The Utopians, guided by reason and also by their basically sound religion, have almost achieved a truly Christian ideal which they live by while we Christians do not. (Ames 160)

Term Paper on Dystopia the Idea of the Dystopia Is Assignment

In literature, the dystopia was addressed by many writers in works intended to be critical of their own time. In recent years, the dystopian writings of many continue to use their own social order as a starting place to produce a work critical of that society by mirroring portions of it in the new society they create. George Orwell saw the world of his novel 1984 as a dystopia, or a government that does not work and that harms its citizens. He analyzes the idea in two works, 1984 and Animal Farm, and what links the two most directly is that both are anti-utopian in nature, for Orwell had developed a certainty that government in a utopian society would always be corrupted and would lose sight of its principles because of expediency. In 1984, George Orwell warned of the seductions of government thought control as he saw them developing in the Soviet Union and elsewhere because of the tensions after World War II. Orwell showed a world in which thought control has been honed to a science and where every member of society shares in the underlying belief that thought control was a good and necessary thing.
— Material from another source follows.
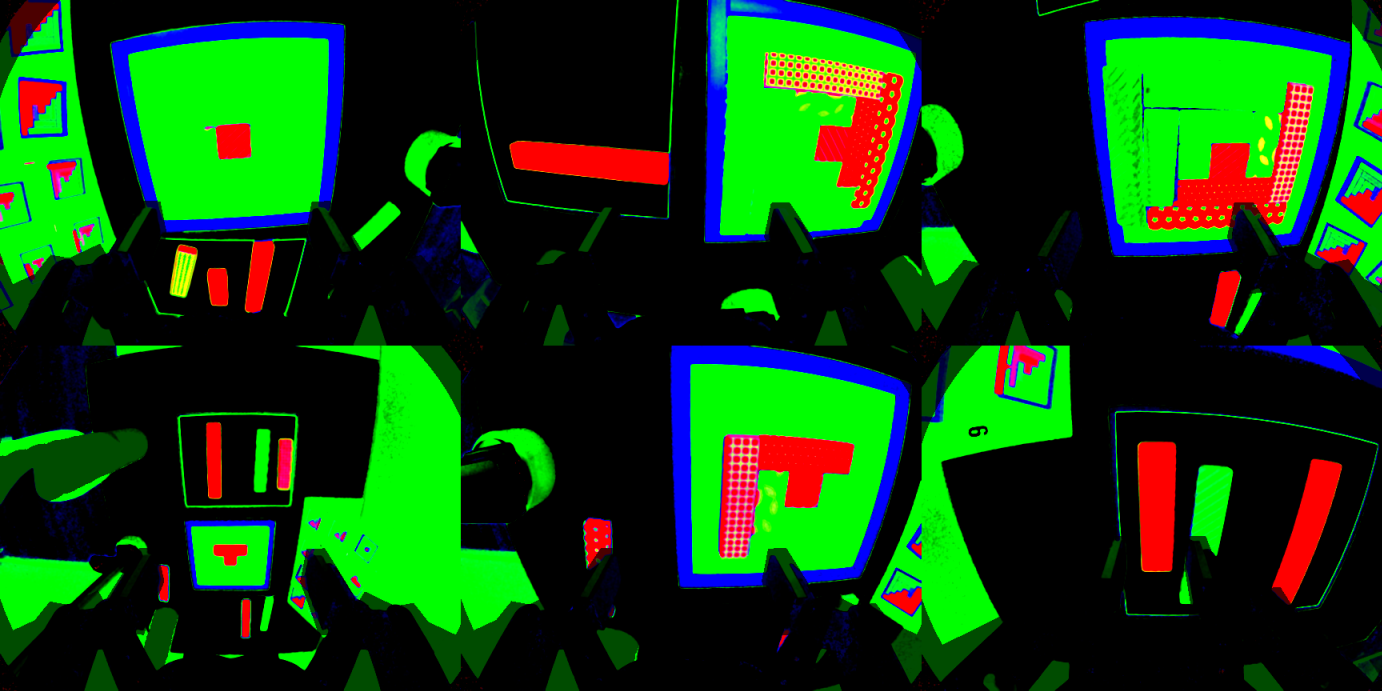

Philip Rahv refers to Orwell as a genuine humanist and as a man who passed through the school of the revolutionary movement without being seduced by its doctrinaire attitudes. Instead, Orwell remained committed to the primary traditions of the British empirical mind, which Rahv believes left him immune to dogmatism:

It can be said that Orwell is the best kind of witness, the most reliable and scrupulous. All the more appalling, then, is the vision not of the remote but of the very close future evoked in his new novel, 1984 -- a vision entirely composed of images of loss, disaster, and unspeakable degradation. (Rahv 13)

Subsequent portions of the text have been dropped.